Centre for Doctoral Training in Delivering Quantum Technologies (University College London)
Centre for Doctoral Training in Quantum Engineering (University of Bristol)

The Centres of Doctoral Training funded in the 2013 Centre for Doctoral Training call have taken in their last student cohort. These included the Centre for Doctoral Training in Quantum Dynamics (Imperial College); the Centre for Doctoral Training in Delivering Quantum Technologies (University College London) and the Centre for Doctoral Training in Quantum Engineering (University of Bristol).

Training and Skills Hubs

Woman giving lecture — Credit: Christy Nunns Photography

The Training and Skills Hubs in Quantum Systems Engineering are nodes within the national network of Quantum Technology Hubs and have delivered a package of skills training, co-working and mobility, and career development initiatives to develop high-level skills in quantum engineering. They have now taken in their last student cohort.

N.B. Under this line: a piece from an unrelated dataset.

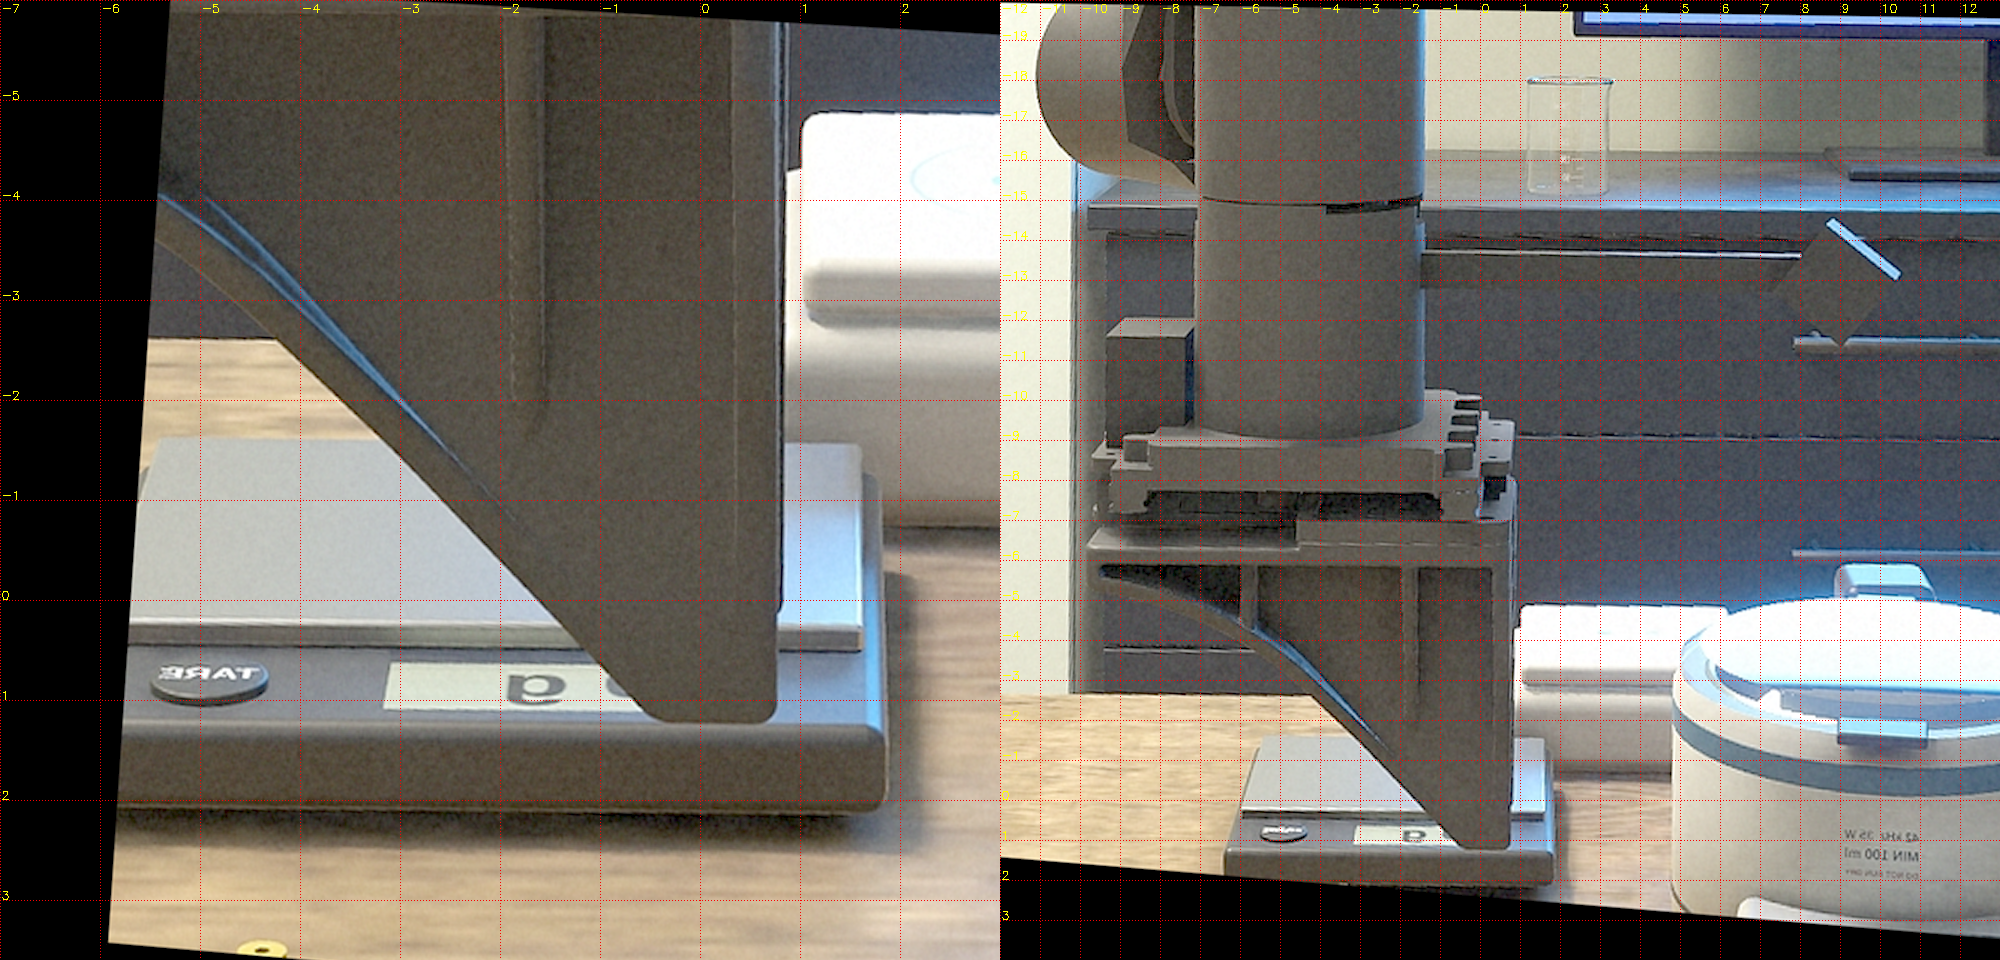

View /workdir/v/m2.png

There are three Training and Skills Hubs in Quantum Systems Engineering:

Fellowships

The first phase of Quantum Technologies Fellowships 2015-2020 supported both the individuals and their teams to help realise the country’s potential. The fellowships were aimed at early and established career stage academics whose research focused on the direct exploitation of quantum phenomena to address the challenges of translation of quantum science through technology to eventual application.

The fellowships complemented the other components of the national programme and investments in Quantum Technology Hubs and Centres for Doctoral Training. The fellows developed potentially transformative research in areas that contribute to the development of novel quantum technologies.

EPSRC are in the process of funding a further round of fellows, with a number being co-sponsored by the National Quantum Computing Centre. The results will be announced in spring 2022.

PhD studentships

Since 2014, Dstl/MOD has funded over 60 quantum related PhD research studies at UK universities in support of the NQTP’s objective of engagement with academia. These studies focus on fundamental and novel research for enabling technologies and subsystems in both practical and theoretical terms for timing, imaging and sensing needs.

Common to partners, a key aspect of this research for defence and security is to decrease size, weight and power requirements of existing systems whilst still maintaining suitable performance.

During this same period, NPL has part funded and/or hosted over 75 quantum PhD students, many of whom have delivered their full research programme at NPL working with the NPL team. At the end of their research many have gone on to work within the UK quantum industry.

National Physical Laboratory skills programme

NPL support training and skills in quantum technology through their STEM Futures programme.

Quantum City

Quantum City seeks to raise the profile of quantum technologies amongst the public and schools to build the future quantum workforce and facilitate discussions about the role of these technologies in society.

It is an initiative that combines various groups within the NQTP to collectively provide coordinated and cohesive messaging around awareness of quantum technologies to society and their specific applications for various aspects of everyday life.

This initiative aims to encourage the uptake of STEM subjects and signpost career pathways in the fields of quantum science and technology development.

Case study

Bristol-based QLM Tech is developing a quantum gas imaging camera to offer continuous monitoring of terminals, rigs and other sources of emissions.

At the heart of QLM’s technology is a revolutionary combination of lidar and quantum single photon detection technology using a single photon avalanche diode (SPAD). Its quantum camera is the only solution that can provide affordable, scalable monitoring of greenhouse gas emissions at the facility scale on a continuous, autonomous basis.

On the eve of COP26, QLM carried out a successful first trial of the quantum gas camera at the real-world National Grid Gas Bacton terminal on the North Norfolk coast.